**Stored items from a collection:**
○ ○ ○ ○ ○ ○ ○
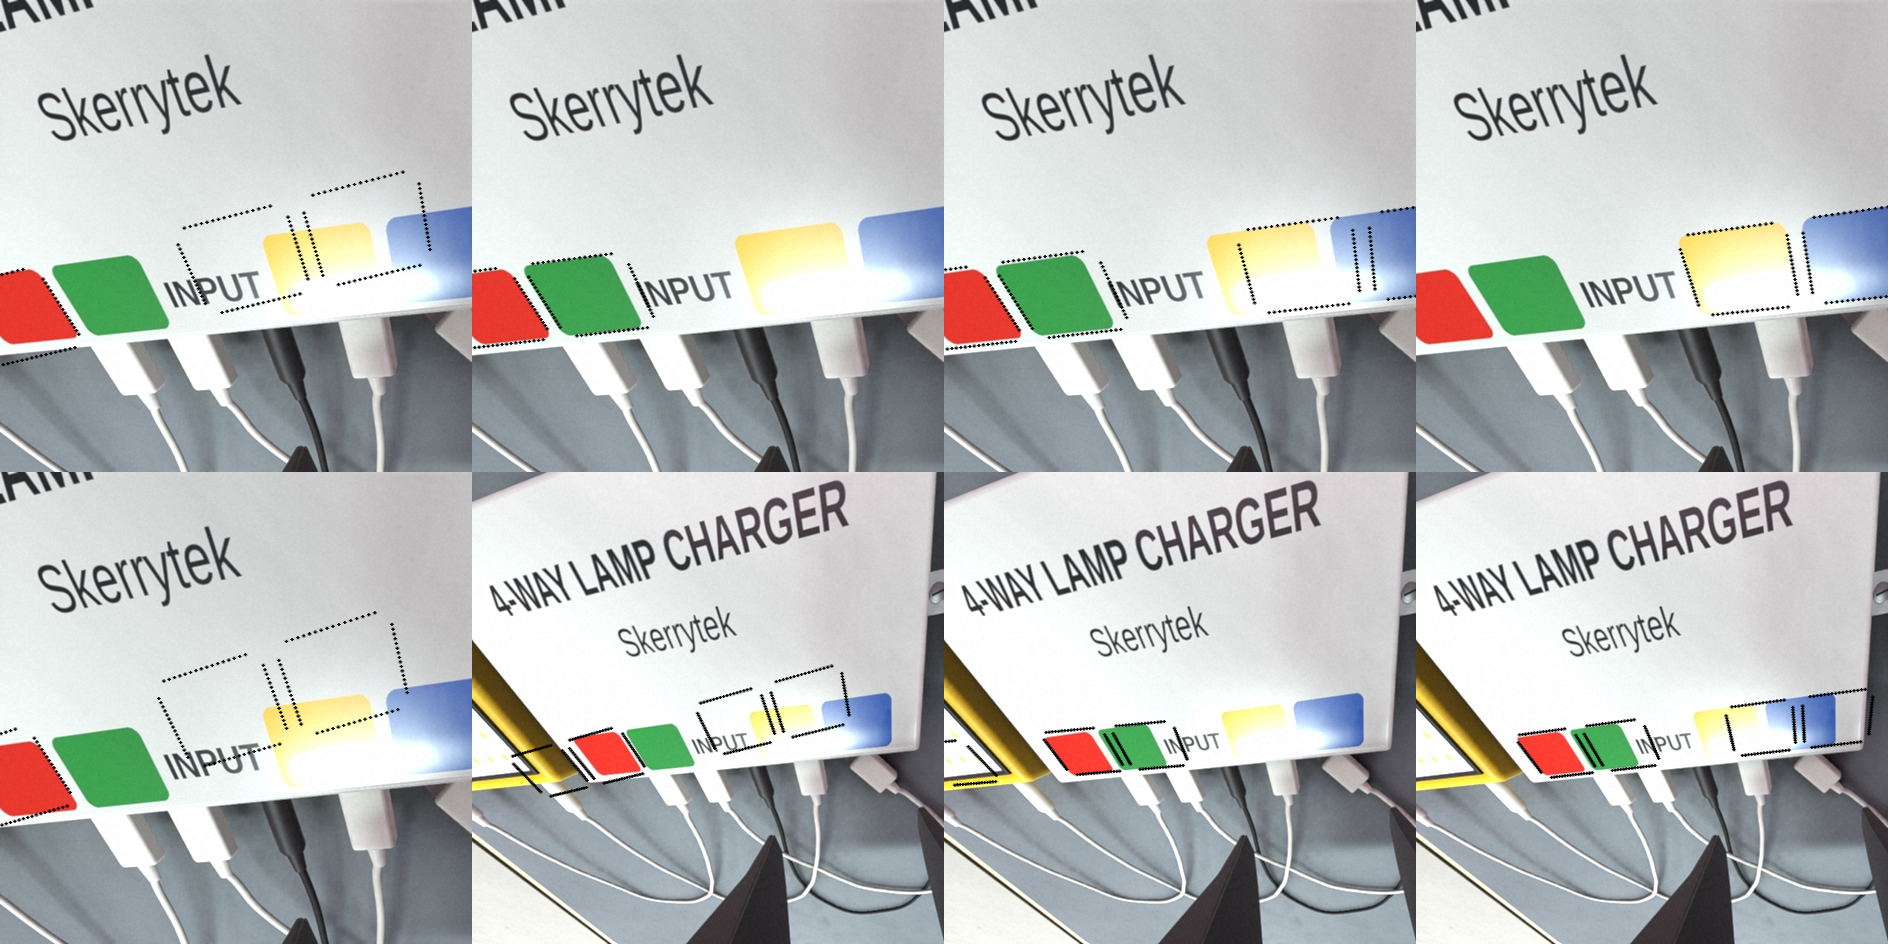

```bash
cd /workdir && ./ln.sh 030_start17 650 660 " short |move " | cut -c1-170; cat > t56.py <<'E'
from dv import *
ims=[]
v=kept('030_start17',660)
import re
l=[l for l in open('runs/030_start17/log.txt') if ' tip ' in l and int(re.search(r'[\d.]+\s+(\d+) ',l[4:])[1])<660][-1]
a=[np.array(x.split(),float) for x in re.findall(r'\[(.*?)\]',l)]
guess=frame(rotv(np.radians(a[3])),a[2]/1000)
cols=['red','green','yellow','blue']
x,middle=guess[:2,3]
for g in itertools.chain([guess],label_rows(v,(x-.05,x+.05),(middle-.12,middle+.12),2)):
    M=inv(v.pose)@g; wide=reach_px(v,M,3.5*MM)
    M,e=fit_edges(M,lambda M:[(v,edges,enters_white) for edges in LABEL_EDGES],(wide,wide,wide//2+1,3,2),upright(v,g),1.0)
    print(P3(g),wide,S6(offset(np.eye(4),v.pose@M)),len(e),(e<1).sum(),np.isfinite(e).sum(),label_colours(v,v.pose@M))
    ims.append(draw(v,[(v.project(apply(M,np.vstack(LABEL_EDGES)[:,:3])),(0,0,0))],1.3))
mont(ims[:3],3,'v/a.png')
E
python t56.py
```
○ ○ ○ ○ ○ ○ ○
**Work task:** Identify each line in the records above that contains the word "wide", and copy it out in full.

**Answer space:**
    M=inv(v.pose)@g; wide=reach_px(v,M,3.5*MM)
    M,e=fit_edges(M,lambda M:[(v,edges,enters_white) for edges in LABEL_EDGES],(wide,wide,wide//2+1,3,2),upright(v,g),1.0)
    print(P3(g),wide,S6(offset(np.eye(4),v.pose@M)),len(e),(e<1).sum(),np.isfinite(e).sum(),label_colours(v,v.pose@M))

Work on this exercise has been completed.